By no later than 31st March 2025, firms must have performed mapping and testing so that they are able to remain within impact tolerances for each important business service. Additionally, firms must also have made the necessary investments to enable them to operate consistently within their impact tolerances. 

Discover what ‘operational resilience’ entails, key requirements of the new operational resilience framework, and how companies ensure compliance.

What is Operational Resilience?

Although operational resilience has been a global hot topic in many industries for a while, the recent disruption caused by the pandemic has only increased awareness of its significance. Not only are companies faced with its critical importance, but regulators have also defined operational resilience equally important as financial resilience for a healthy marketplace.

So, what does it mean to be operationally resilient? How does operational resilience surpass what we used to call ‘business continuity’ or ‘operational risk management’? The FCA defines operational resilience as ‘the ability of firms and FMIs and the financial sector as a whole to prevent, adapt, respond to, recover and learn from operational disruptions.’

Gartner looks at it from a more solution-based perspective defining operational resilience as ‘initiatives that expand business continuity management programs to focus on the impacts, connected risk appetite and tolerance levels for disruption of product or service delivery to internal and external stakeholders (such as employees, customers, citizens and partners). These initiatives coordinate management of risk assessments, risk monitoring and execution of controls that impact workforce, processes, facilities, technology and third parties across the following risk domains used in the business delivery and value realization process: Security (cyber and physical), Safety, Privacy, Continuity of operations, Reliability.’

Whichever definition or framework companies choose to adhere to, it is important to note that in order to be successful, operational resilience needs to encompass all areas of a business and cannot be limited to a few specific functions, such as IT. The goal is to look at operational resilience as a key driver for the entire business, not just an operational matter.

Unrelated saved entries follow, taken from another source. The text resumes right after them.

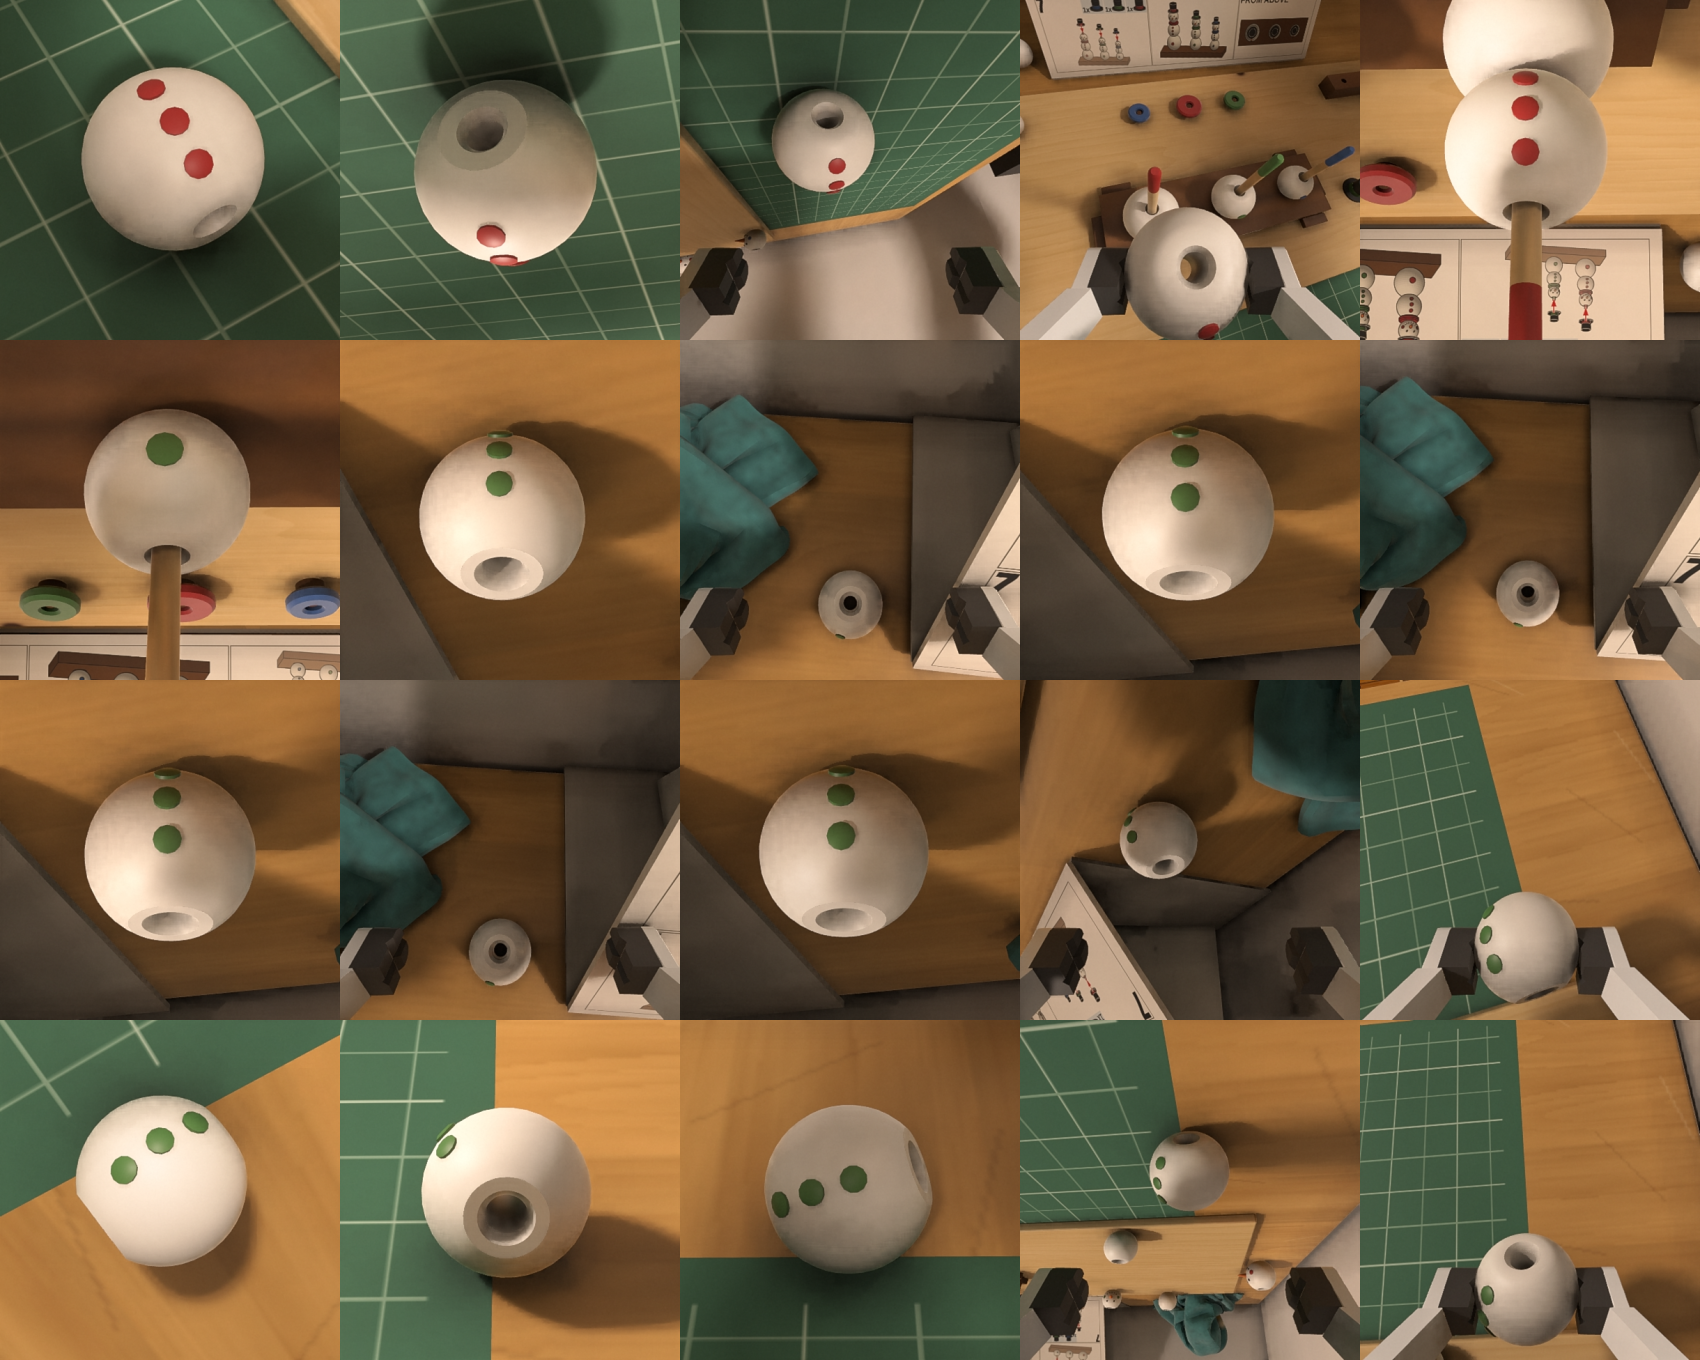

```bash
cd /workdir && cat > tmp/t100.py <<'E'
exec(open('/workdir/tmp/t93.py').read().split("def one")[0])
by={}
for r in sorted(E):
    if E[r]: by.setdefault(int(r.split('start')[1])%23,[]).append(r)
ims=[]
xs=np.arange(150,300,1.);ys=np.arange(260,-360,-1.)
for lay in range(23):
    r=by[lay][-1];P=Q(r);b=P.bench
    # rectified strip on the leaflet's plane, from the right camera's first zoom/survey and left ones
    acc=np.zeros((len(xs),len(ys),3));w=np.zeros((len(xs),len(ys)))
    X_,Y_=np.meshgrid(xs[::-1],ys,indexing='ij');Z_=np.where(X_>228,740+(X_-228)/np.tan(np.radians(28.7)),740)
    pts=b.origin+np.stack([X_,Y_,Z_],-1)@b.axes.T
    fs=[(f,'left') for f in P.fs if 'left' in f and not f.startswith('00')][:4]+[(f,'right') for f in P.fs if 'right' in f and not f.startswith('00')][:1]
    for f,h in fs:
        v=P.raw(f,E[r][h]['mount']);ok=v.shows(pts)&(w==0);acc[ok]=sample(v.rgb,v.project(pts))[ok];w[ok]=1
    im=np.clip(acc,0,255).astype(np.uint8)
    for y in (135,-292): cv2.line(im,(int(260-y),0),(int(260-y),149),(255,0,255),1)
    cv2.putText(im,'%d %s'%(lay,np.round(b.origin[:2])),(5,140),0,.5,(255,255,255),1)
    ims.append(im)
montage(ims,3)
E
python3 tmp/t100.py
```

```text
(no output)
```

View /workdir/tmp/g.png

How can BusinessOptix help?

It is critical that you align with a business that is focused on protecting your core business services and meeting the latest FCA requirements. To illustrate how we help our clients, we follow Gartner’s recommended Five-Phase approach to strengthen the resilience of organizations’ current business models.

Phase 1 – Understand core business services

To understand what is really happening in your organization today, there are a number of accelerators and tools that enable the identification of key services and their core supporting processes.

  • Use BusinessOptix Process Mining or import from other mining tools
  • Import and convert existing and unstructured content
  • Crowdsource business knowledge with Rapid Process Discovery
  • Model process, customer experience, data and more by hand
  • Combine multiple sources into one ‘end-to-end,’ ‘as-is’ business model
Phase 2 – Identify uncertainties

Understanding and documenting the inter-dependency between different layers in the operation i.e., people, process, systems, and infrastructure is essential in demonstrating compliance to FCA requirements. This is the first step in understanding how to eliminate risk to the delivery of customer facing services and resolve bottlenecks, capacity constraints, human error, and failure to execute customer transactions.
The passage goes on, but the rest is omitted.